Großmacht China erhält Entwicklungshilfe aus NRW

Entwicklungshilfe im klassischen Sinne erhält China nicht. Denn Brunnen kann die Großmacht naürlich selbst bauen. Stattdessen werden im Rahmen der Entwicklungshilfe auch Umweltprojekte gefördert.
Entwicklungshilfe im klassischen Sinne erhält China nicht. Denn Brunnen kann die Großmacht naürlich selbst bauen. Stattdessen werden im Rahmen der Entwicklungshilfe auch Umweltprojekte gefördert.
Foto: dpa
„Entwicklungspolitik ist mehr als klassische Entwicklungshilfe“, rechtfertigt Europaministerin Angelica Schwall-Düren Millionenbeträge für China.
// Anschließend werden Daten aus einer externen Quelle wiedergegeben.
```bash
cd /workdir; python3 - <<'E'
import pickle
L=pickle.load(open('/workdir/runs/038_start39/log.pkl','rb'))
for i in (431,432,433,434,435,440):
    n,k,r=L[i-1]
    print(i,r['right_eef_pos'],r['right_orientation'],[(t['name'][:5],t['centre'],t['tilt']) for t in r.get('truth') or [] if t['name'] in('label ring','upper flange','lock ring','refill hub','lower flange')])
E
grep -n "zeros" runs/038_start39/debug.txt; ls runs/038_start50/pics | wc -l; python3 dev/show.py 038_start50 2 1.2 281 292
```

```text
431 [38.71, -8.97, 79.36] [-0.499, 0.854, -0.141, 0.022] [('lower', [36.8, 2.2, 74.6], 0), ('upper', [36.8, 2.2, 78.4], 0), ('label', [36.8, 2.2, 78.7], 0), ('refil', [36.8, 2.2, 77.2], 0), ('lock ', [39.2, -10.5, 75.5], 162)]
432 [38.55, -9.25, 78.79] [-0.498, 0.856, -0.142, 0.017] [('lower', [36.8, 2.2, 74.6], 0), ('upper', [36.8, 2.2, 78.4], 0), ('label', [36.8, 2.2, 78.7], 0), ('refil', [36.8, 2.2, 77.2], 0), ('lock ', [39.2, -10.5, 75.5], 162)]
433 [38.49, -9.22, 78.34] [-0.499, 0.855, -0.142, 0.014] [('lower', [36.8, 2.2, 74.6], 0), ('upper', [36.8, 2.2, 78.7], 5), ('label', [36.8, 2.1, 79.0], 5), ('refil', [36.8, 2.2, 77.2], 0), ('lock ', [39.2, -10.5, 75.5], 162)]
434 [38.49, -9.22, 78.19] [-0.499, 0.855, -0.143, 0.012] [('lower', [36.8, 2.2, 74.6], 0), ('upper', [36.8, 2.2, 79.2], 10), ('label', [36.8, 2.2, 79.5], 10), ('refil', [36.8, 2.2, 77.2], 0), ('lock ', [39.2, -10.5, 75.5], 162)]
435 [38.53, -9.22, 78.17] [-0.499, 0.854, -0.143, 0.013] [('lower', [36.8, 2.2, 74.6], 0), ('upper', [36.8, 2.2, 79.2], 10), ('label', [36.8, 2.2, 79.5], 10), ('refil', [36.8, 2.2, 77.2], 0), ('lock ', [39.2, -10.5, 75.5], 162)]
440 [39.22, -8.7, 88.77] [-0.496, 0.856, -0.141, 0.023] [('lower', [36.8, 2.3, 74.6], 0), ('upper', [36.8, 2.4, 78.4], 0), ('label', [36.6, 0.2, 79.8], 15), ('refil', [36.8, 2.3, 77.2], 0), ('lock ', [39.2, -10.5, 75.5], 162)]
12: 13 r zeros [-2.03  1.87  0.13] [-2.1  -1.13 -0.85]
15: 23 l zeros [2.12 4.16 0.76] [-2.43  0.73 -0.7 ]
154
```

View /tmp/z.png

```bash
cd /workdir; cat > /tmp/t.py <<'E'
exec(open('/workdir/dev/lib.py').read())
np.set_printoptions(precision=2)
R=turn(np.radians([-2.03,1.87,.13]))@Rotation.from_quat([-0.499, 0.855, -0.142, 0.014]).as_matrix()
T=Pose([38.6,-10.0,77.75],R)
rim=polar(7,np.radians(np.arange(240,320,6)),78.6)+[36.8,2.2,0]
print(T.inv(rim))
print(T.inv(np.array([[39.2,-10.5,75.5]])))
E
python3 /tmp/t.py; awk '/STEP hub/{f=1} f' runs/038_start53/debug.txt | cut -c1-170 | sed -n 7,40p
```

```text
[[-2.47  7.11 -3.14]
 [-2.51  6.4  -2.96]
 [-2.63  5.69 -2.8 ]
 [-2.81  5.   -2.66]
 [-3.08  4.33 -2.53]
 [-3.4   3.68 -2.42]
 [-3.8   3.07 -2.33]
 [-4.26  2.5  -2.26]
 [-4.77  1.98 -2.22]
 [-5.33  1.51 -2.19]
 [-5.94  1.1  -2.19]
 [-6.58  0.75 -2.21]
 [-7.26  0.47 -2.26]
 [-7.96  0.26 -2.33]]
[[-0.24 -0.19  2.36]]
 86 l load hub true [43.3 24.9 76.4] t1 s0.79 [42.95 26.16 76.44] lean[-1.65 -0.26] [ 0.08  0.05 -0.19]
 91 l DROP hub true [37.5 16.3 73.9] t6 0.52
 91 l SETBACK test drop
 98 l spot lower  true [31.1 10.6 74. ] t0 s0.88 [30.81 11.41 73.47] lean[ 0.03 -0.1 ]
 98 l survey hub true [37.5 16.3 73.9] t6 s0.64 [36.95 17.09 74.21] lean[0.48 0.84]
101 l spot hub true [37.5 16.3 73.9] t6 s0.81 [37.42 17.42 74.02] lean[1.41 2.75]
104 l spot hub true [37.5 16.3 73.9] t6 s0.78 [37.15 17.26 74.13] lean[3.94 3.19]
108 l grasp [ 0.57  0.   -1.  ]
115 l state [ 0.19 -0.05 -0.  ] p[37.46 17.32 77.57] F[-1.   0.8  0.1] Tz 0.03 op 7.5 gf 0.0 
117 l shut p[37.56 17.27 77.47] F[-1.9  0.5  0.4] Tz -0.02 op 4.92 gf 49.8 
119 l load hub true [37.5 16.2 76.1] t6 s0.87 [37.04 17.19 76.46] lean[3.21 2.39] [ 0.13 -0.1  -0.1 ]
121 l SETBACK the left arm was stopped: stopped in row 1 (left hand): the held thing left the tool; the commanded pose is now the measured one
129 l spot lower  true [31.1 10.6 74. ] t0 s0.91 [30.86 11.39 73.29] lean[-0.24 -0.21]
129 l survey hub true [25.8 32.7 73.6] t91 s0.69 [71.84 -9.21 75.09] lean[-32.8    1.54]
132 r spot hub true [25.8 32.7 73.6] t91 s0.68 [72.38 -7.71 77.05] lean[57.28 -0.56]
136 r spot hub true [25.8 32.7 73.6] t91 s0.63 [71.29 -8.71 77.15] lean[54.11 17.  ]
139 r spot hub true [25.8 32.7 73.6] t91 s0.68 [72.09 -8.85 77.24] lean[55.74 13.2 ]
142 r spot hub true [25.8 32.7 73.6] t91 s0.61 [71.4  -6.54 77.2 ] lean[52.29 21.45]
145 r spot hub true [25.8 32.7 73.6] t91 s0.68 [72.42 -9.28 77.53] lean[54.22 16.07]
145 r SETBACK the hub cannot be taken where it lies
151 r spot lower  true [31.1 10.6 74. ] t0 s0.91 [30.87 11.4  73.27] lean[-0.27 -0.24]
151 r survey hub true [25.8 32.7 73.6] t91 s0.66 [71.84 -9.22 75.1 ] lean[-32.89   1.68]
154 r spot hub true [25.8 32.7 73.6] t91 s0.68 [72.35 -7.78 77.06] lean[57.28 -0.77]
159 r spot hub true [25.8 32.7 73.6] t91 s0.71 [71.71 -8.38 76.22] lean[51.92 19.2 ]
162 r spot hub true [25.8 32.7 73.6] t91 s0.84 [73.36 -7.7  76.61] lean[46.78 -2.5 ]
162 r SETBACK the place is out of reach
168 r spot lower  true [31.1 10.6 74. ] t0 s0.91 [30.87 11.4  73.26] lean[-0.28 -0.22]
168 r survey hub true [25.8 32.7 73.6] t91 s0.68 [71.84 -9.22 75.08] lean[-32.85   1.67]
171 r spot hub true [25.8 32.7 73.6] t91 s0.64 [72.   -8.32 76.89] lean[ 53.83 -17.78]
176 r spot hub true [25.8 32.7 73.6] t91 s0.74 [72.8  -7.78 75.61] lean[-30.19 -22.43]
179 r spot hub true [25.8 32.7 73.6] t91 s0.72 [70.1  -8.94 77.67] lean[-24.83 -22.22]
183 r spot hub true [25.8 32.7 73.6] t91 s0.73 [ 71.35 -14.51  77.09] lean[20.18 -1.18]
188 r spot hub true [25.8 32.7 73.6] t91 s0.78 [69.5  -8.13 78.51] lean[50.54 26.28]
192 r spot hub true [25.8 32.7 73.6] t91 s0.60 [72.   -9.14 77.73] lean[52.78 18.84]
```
Düsseldorf.. Die rot-grüne Landesregierung will an der jahrzehntelangen Tradition der Entwicklungshilfe in China festhalten. Trotz des rasanten Aufstiegs Chinas vom Schwellenland zur Weltmacht bleibe die Förderung mit öffentlichen Mitteln gerechtfertigt, erklärte Europaministerin Angelica Schwall-Düren (SPD) am Donnerstag.

„Entwicklungspolitik ist heute mehr als klassische Entwicklungshilfe“, sagte Schwall-Düren. Es gehe nicht nur um das Bauen von Brunnen und Schulen. Die Landesregierung wolle in China Projekte für umweltschonendes Wirtschaften unterstützen, Fach- und Führungskräfte in Deutsch unterrichten und die Vernetzung mit NRW-Unternehmen weiter vorantreiben. Auch die chinesische Seite bringe sich finanziell in die Partnerschaft ein.

4,5 Millionen Euro für die Eine-Welt-Politik

Die Landesregierung stellt im Haushalt jährlich rund 4,5 Millionen Euro für die sogenannte Eine-Welt-Politik zur Verfügung. Rund 1,3 Millionen Euro davon fließen seit einiger Zeit in Projekte der Gesellschaft für Internationale Zusammenarbeit (GIZ), ein Unternehmen des Bundes mit Sitz in Bonn.

Mit diesem Geld hat die GIZ seit 2012 vor allem in Ghana und China gearbeitet. „China ist ein Beispiel für Außenwirtschaftsförderung im entwicklungspolitischen Sinne“, erklärte GIZ-Vorstandssprecherin Tanja Gönner. NRW sei aber das einzige Bundesland, das jährlich ein festes Budget für entwicklungspolitische Projekte der Gesellschaft zur Verfügung stelle.

Die besondere Rolle Nordrhein-Westfalens ist historisch gewachsen. Bis 2011 zahlte das Land der GIZ-Vorläuferorganisation die jährlichen 1,3 Millionen Euro noch als Mietkostenzuschuss, um deren Standort in Bonn abzusichern. Rot-Grün sorgte dafür, dass das Geld nicht länger in den Betriebskostentopf fließt, sondern in die inhaltliche Entwicklungsarbeit.